AXAFA is to test whether anticoagulation with the direct factor Xa inhibitor Apixaban is as safe as VKA therapy in patients undergoing catheter ablation of AF in the prevention of peri-procedural complications such as death, stroke, and major bleeding events. The prospective, parallel-group, randomized, open, blinded outcome assessment, multi-center trial will enroll 630 AF patients who will undergo catheter ablation. About 50 study centers – 25 in Europe and 25 in the USA – that routinely perform catheter ablation will enroll the patients after obtaining informed consent.
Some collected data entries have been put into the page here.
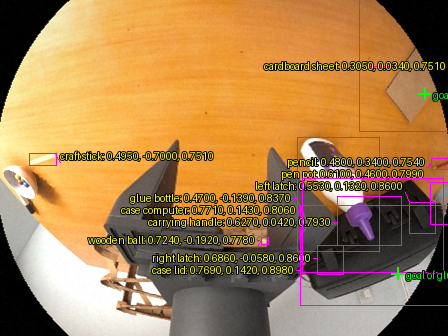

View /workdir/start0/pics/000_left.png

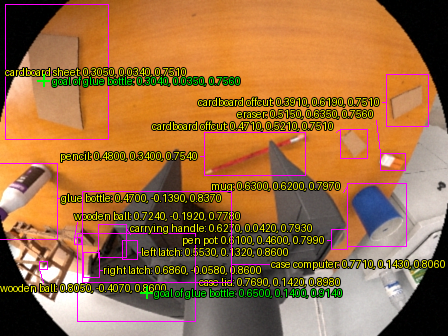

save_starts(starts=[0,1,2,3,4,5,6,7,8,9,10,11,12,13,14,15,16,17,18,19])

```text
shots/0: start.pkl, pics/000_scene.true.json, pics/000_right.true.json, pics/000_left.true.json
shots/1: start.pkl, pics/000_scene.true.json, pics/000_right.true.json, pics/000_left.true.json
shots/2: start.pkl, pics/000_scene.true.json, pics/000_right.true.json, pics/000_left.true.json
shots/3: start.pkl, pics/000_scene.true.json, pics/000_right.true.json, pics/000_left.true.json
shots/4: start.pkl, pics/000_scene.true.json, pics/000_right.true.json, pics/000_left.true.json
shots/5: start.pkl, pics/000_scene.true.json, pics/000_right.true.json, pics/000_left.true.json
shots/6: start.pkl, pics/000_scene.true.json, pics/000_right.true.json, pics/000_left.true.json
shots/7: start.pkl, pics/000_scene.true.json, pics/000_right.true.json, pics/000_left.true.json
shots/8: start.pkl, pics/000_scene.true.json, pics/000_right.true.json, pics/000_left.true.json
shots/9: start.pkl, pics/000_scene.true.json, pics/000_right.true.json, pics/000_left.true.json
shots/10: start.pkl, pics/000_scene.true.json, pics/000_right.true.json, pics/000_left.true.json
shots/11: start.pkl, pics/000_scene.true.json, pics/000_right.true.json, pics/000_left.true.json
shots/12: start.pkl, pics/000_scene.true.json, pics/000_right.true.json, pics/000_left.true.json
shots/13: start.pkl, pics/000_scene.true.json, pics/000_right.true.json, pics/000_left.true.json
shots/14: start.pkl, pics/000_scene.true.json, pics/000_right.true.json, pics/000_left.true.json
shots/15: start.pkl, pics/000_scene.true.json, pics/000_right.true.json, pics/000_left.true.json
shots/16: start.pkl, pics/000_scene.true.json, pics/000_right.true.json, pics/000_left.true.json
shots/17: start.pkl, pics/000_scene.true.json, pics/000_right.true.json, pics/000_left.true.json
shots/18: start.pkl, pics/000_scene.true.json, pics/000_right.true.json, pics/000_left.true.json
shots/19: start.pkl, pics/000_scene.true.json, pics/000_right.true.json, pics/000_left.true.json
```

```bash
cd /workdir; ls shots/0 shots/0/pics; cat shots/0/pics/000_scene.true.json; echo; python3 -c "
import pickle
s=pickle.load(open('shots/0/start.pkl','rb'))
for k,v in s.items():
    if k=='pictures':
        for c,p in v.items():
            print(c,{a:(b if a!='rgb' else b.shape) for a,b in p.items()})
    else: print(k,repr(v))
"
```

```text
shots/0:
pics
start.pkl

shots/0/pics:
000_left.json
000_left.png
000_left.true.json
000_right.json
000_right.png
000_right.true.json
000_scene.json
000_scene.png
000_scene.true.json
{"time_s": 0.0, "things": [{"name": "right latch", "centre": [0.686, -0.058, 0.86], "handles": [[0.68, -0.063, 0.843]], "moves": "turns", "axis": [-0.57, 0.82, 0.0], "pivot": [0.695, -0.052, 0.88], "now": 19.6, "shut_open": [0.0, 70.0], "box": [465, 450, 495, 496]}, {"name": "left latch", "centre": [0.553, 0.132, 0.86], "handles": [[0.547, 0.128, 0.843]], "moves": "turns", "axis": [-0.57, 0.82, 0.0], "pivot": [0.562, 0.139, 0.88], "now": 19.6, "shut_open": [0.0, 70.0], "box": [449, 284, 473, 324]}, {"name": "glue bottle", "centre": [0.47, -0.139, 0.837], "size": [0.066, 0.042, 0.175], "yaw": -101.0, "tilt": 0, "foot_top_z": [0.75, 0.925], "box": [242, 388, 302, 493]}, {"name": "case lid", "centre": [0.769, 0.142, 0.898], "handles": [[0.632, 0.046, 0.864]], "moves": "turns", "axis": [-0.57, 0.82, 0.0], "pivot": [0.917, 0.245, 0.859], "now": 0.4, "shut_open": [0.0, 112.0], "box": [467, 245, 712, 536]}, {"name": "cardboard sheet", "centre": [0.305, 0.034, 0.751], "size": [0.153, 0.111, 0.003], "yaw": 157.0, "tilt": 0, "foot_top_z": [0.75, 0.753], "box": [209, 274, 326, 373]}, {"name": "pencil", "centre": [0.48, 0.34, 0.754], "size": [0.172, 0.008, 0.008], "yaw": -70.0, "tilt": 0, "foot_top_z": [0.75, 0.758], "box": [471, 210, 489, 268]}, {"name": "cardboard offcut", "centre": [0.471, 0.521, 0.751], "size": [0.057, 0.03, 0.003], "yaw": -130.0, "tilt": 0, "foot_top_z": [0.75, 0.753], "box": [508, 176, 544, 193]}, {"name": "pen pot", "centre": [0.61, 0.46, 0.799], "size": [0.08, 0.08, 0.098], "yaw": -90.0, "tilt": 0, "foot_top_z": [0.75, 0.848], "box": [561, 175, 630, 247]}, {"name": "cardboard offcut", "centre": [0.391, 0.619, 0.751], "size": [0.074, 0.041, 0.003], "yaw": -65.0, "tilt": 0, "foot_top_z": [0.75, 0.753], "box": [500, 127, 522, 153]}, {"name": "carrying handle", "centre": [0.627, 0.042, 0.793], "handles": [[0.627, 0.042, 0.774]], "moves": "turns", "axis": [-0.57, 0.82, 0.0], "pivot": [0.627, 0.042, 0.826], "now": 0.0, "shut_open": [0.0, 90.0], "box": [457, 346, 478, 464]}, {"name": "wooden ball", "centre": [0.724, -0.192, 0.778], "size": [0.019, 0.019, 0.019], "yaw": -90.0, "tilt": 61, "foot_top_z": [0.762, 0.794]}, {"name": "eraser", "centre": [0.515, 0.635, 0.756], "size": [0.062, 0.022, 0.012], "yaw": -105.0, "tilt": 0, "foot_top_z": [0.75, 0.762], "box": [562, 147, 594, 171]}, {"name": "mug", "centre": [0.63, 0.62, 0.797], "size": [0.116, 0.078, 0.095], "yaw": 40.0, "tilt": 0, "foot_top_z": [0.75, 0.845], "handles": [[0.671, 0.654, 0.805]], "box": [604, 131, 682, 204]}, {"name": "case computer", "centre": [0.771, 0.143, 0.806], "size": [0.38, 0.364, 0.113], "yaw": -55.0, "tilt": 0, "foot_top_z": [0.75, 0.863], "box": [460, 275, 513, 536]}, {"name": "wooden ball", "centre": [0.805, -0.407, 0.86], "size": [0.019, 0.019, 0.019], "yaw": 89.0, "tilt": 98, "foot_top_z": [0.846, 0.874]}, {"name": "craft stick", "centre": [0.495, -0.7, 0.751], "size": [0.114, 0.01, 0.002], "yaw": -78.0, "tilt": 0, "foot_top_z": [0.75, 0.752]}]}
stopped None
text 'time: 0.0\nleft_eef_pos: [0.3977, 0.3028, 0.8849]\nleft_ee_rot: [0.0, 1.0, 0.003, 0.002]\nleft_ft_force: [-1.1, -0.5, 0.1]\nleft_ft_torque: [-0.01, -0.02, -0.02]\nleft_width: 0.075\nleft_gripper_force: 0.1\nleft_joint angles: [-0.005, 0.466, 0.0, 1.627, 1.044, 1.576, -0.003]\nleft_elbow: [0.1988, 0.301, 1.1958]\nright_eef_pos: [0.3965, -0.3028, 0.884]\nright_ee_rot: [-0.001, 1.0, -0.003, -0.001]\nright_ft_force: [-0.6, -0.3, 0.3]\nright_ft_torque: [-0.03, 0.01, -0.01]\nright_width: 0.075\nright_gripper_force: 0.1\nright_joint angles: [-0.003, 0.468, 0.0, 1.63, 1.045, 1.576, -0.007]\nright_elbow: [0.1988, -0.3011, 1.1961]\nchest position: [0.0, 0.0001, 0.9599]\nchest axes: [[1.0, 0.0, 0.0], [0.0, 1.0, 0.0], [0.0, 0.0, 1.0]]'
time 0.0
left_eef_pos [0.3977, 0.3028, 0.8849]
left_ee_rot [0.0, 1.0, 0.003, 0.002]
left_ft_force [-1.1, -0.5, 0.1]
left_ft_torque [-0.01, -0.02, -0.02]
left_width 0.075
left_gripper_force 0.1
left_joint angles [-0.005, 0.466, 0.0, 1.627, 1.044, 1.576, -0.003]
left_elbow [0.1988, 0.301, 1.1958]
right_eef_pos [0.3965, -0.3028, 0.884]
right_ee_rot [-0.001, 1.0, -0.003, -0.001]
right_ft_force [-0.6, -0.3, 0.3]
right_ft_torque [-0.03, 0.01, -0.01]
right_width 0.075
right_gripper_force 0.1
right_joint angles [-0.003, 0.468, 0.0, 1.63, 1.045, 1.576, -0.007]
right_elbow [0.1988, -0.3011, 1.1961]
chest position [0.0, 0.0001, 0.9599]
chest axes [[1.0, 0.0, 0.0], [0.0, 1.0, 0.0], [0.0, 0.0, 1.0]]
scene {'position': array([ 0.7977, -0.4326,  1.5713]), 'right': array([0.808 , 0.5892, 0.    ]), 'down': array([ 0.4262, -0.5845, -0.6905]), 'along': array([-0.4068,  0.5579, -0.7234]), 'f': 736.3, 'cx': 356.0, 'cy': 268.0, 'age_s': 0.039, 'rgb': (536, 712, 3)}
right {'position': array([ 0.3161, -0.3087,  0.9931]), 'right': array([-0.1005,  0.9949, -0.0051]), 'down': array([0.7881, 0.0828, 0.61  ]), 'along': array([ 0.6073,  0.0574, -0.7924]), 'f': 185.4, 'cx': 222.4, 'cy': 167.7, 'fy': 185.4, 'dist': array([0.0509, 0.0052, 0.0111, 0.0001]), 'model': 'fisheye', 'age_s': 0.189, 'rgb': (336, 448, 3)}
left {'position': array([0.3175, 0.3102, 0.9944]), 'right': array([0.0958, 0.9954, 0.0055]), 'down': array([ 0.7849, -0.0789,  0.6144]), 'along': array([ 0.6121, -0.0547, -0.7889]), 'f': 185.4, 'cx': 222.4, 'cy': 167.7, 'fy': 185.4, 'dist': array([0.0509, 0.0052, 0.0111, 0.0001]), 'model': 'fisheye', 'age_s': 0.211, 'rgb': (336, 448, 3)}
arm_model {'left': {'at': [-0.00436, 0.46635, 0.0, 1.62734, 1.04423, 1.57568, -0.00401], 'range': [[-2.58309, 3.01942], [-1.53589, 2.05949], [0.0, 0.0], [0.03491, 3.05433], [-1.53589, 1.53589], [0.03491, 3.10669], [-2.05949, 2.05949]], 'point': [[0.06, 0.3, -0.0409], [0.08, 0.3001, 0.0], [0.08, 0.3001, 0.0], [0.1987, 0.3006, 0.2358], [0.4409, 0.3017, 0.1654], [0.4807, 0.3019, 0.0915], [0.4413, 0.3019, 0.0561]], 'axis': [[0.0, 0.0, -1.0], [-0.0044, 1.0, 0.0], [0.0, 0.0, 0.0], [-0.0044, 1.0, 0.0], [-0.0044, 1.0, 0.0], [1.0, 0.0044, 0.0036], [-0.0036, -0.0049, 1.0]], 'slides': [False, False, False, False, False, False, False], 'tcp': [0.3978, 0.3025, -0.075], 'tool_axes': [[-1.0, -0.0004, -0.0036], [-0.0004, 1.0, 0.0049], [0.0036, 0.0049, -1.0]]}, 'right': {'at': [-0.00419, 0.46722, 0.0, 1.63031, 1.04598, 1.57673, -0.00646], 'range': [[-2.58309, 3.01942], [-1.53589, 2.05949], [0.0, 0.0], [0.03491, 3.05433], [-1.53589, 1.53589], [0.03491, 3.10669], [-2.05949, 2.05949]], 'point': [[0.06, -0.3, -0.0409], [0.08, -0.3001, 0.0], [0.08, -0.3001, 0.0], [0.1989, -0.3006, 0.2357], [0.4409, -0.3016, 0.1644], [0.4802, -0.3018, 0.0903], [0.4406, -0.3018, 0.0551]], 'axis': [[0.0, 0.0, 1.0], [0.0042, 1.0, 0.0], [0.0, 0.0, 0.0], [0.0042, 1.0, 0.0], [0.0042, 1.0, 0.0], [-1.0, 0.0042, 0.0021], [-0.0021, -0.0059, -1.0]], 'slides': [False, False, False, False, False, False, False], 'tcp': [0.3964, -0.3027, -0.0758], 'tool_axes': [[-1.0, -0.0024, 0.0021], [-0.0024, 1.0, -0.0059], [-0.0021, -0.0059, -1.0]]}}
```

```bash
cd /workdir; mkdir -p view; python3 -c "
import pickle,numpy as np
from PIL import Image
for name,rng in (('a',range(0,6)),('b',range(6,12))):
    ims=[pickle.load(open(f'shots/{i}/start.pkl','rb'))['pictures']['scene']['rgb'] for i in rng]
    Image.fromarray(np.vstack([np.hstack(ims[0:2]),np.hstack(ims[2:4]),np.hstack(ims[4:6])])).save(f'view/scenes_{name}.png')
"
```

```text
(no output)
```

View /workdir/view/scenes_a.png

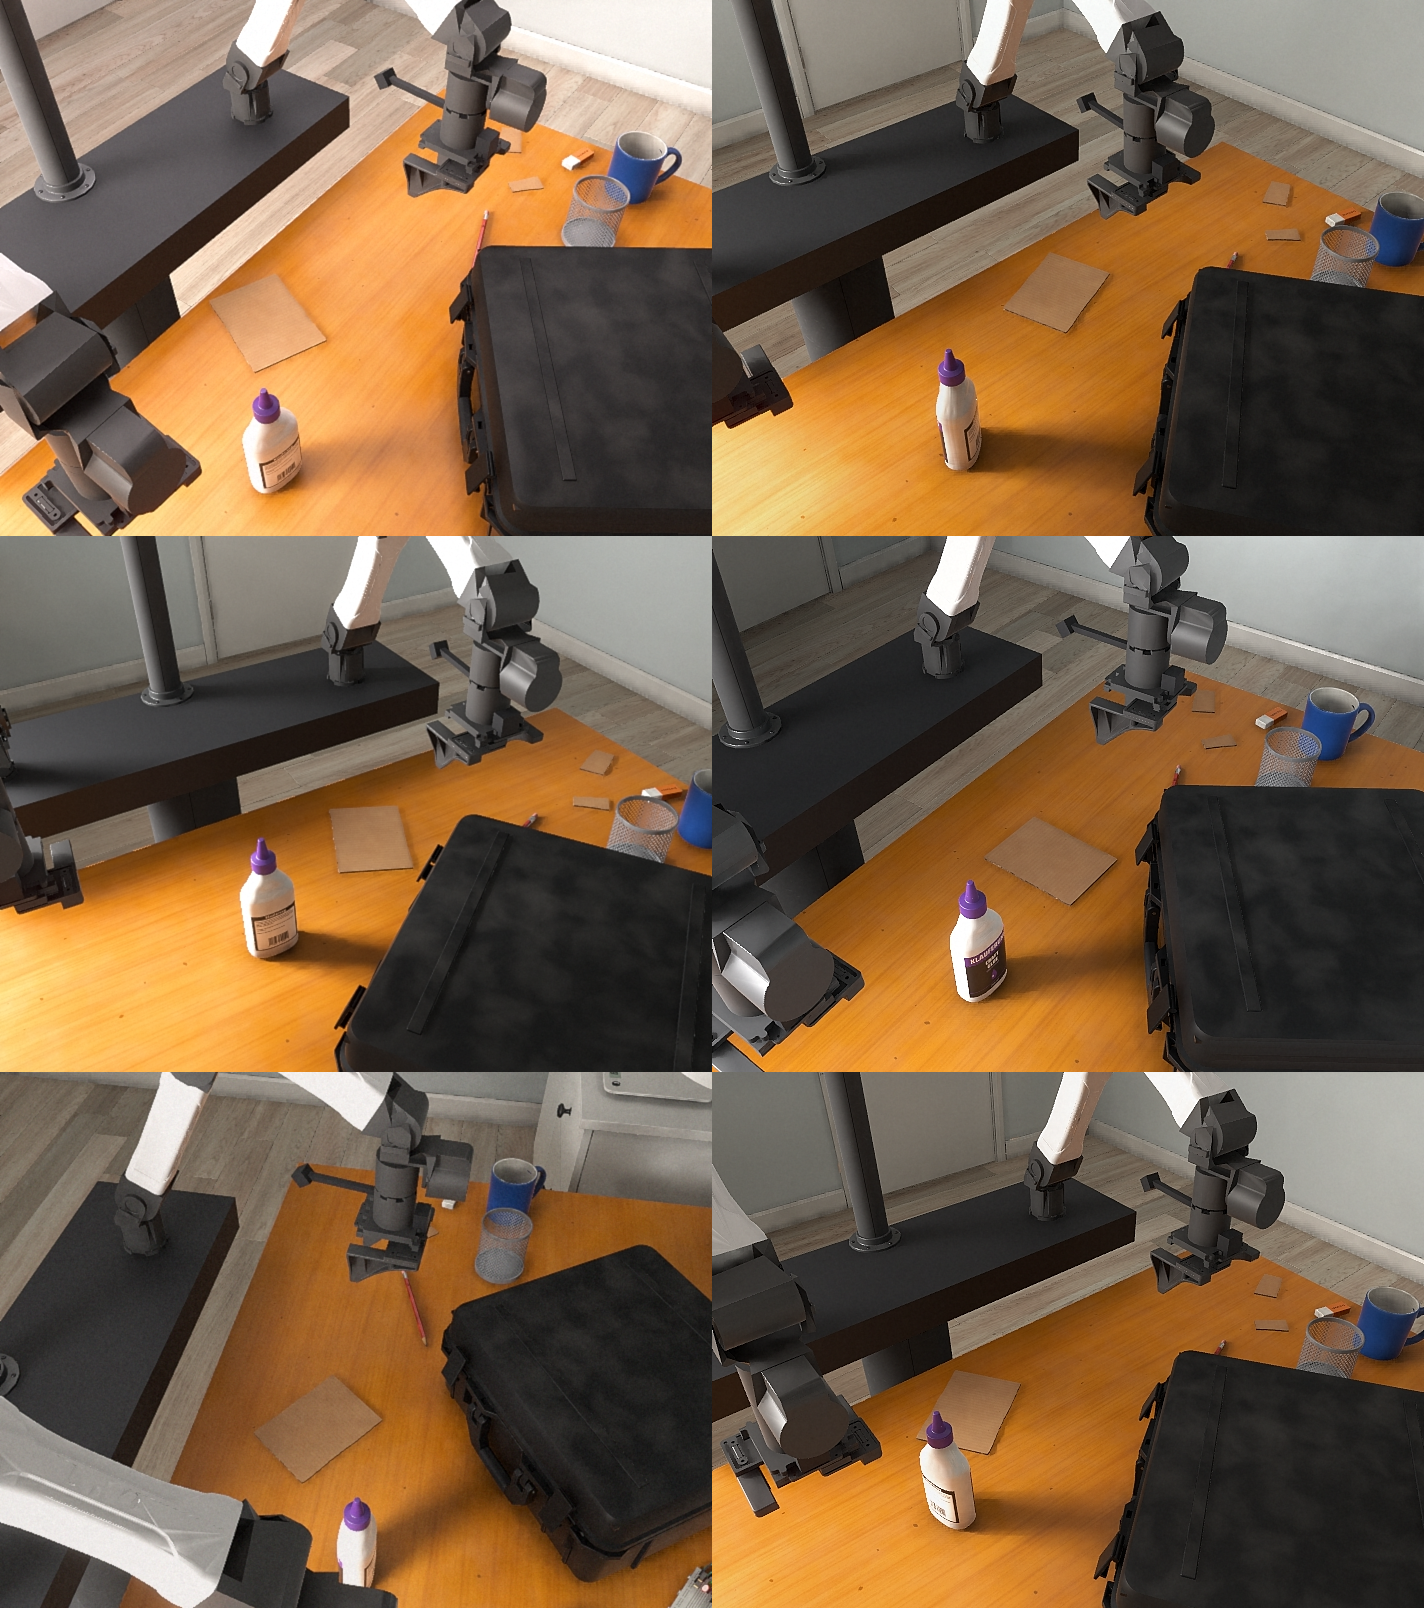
The study participants will be randomized to either receive the factor Xa inhibitor Apixaban or VKA therapy. They will have to take the medicine for at least 30 days prior to the planned catheter ablation procedure. This interval may be shorter in patients undergoing a transesophageal echocardiogram (TEE) with exclusion of atrial thrombi. In this case the ablation can be performed shortly after the first taking of the medicine. Study medication has to be continued for three months after the ablation procedure. All patients will be treated following the current guidelines.